Thanks to the Kepler spacecraft, we know that at least half the Sun-like stars in the galaxy host at least one planet, and for three out of 10 stars that planet is a super-Earth. But the existence of these planets, bigger than Earth but still rocky, has complicated our ideas of how planets form. Now, a new model provides a solution to this puzzle.
The size of super-Earths, a mass between 2 to 20 Earth masses and 1 to 4 times Earth's radii, means that they are on the borderline of becoming gas giants. Exactly why they dont become worlds like Jupiter, though, is a bit of a mystery.
According to a paper in the Astrophysical Journal from researchers Eve Lee and Eugene Chiang at the University of California, Berkeley, the answer may lie in them forming later than expected. In their model, they found the planets are likely to form when the disk of dust and gas that surrounds a young star has lost most of its gas.

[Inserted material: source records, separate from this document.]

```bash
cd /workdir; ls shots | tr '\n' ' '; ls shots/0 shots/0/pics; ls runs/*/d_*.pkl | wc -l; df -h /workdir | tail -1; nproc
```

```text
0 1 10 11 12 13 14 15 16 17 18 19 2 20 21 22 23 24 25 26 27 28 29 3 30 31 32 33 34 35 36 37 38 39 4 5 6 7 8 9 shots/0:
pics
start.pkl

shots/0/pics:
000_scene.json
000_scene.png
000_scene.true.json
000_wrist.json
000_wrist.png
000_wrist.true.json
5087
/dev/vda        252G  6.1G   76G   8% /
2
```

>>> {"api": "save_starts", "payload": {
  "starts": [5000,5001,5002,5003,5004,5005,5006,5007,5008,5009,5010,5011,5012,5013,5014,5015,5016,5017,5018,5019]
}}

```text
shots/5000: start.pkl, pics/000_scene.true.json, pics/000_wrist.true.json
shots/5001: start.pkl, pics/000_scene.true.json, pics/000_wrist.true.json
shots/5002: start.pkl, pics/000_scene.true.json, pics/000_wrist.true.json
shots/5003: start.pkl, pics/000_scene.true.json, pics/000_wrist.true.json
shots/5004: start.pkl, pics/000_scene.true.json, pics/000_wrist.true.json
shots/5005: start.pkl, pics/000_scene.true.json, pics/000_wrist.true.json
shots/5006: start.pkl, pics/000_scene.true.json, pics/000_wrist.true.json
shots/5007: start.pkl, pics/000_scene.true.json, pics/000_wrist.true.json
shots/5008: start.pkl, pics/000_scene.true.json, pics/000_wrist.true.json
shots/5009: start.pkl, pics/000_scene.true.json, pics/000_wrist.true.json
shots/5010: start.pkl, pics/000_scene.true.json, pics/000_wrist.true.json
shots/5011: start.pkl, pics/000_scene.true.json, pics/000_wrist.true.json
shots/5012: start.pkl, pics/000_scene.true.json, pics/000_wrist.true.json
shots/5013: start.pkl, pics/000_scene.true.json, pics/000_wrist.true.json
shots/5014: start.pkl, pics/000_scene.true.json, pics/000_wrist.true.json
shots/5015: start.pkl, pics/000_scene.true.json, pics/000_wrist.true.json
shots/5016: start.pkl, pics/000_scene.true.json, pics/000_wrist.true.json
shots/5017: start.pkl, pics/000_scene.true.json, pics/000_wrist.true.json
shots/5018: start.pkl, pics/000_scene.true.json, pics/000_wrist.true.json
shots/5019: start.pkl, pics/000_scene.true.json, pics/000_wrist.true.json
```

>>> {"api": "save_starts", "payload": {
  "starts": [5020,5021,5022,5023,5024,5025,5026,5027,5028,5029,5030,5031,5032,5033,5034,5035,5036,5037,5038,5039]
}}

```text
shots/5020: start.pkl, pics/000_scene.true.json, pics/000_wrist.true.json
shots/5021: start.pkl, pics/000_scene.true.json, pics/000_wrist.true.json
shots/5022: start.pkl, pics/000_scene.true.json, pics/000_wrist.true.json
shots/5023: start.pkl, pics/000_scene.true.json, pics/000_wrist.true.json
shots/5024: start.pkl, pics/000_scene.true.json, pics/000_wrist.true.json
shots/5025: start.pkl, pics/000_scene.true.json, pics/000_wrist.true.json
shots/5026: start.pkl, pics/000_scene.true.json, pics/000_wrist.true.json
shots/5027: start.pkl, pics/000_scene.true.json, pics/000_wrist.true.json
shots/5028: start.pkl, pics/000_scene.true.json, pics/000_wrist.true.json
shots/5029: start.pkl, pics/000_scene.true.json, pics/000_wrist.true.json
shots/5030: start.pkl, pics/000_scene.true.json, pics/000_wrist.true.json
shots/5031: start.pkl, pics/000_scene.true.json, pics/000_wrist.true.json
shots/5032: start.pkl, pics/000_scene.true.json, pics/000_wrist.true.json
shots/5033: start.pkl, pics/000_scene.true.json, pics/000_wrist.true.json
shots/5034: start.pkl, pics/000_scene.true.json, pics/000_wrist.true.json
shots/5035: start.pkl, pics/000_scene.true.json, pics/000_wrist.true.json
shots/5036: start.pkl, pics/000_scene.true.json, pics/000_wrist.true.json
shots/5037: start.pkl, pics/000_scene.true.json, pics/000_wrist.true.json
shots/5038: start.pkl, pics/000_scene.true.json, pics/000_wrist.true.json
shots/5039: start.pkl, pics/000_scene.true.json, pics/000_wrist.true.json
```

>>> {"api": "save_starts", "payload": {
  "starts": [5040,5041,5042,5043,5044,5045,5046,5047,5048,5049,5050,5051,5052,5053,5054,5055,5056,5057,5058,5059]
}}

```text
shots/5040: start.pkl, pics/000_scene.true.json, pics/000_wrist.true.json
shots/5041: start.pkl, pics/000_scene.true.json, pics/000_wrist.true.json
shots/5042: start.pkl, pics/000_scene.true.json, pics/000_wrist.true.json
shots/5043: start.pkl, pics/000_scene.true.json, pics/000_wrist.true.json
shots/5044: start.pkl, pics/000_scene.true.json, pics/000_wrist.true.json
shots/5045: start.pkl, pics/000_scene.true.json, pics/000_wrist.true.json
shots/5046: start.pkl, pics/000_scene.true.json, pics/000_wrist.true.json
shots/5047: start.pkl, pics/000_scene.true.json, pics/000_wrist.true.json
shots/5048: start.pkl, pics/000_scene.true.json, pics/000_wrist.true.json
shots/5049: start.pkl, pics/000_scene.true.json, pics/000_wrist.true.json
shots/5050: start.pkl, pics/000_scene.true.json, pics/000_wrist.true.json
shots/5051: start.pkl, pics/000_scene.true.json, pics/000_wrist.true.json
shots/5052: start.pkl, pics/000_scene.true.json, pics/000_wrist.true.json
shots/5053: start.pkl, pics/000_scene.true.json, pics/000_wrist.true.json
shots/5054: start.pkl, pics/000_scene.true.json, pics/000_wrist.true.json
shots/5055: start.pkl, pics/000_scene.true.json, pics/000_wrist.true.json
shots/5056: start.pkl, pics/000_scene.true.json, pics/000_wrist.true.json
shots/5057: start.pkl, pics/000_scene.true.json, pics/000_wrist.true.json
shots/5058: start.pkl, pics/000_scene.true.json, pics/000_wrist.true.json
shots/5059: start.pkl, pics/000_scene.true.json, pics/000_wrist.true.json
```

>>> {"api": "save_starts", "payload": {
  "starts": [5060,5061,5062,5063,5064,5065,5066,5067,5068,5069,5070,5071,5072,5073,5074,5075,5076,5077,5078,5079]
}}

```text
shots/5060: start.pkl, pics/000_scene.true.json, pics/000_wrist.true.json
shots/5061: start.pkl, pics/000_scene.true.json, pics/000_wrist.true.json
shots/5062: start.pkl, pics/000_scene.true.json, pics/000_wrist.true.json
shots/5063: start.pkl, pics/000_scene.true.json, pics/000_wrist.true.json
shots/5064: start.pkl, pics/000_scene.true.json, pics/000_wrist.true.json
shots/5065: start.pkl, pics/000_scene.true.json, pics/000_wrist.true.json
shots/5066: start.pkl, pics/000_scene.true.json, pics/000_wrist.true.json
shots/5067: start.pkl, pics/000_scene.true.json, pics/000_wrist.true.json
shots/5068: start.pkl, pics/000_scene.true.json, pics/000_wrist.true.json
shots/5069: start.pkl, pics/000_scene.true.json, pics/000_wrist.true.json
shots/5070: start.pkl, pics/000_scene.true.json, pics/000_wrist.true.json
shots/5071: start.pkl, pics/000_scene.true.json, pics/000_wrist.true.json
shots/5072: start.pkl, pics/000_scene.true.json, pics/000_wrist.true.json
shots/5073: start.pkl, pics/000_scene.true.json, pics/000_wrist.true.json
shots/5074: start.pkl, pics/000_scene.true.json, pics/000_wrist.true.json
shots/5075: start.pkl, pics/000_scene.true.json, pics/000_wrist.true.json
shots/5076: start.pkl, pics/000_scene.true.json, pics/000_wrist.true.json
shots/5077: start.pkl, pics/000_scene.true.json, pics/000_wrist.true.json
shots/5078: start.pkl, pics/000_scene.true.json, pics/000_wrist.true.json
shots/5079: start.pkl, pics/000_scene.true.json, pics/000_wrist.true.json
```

Forming late may be the necessary mechanism that stops them entering a runaway gas accretion event, ensuring that they become large rocky worlds, rather than gaseous ones. An alternative explanation was that they formed by slowly gathering material in a gas-rich, dusty, and cool planetary nebula, but the researchers showed that super-Earths would become gas giants in that scenario, favouring their other hypothesis.
"The riddle posed by super-Earths is that they are not Jupiters: their core masses are large enough to trigger runaway gas accretion, yet somehow super-Earths accreted atmospheres that weigh only a few percent of their total mass," the researchers wrote in their paper. "We show that this puzzle is solved if super-Earths formed late, as the last vestiges of their parent gas disks were about to clear."
Their study also focuses on another type of unusual world, super-puffs, which are planets that have a larger than usual atmosphere for their size. These objects have large radii (4 to 10 times that of Earth) but small masses (no more than 6 times Earth's), with their atmospheres weighing more than one-fifth of the planet’s core.
Super-puffs are quite uncommon among the planets discovered by the Kepler spacecraft, but their existence is just as puzzling as super-Earths. Applying the model to these objects, Lee and Chiang suggest that the super-puffs have migrated inwards after forming at larger distances (further than Earth is from the Sun) in a dust-free environment. There the gas is cooler, which allows for denser atmospheres to form more quickly and then, through gravitational interactions with other planets, they move forward.
In this research, the astronomers manage to integrate the formation scenarios of super-Earths and super-puffs into existing models for planetary formation. Future observations will provide more insights on this proposed picture and, hopefully, answer once and for all how planets form.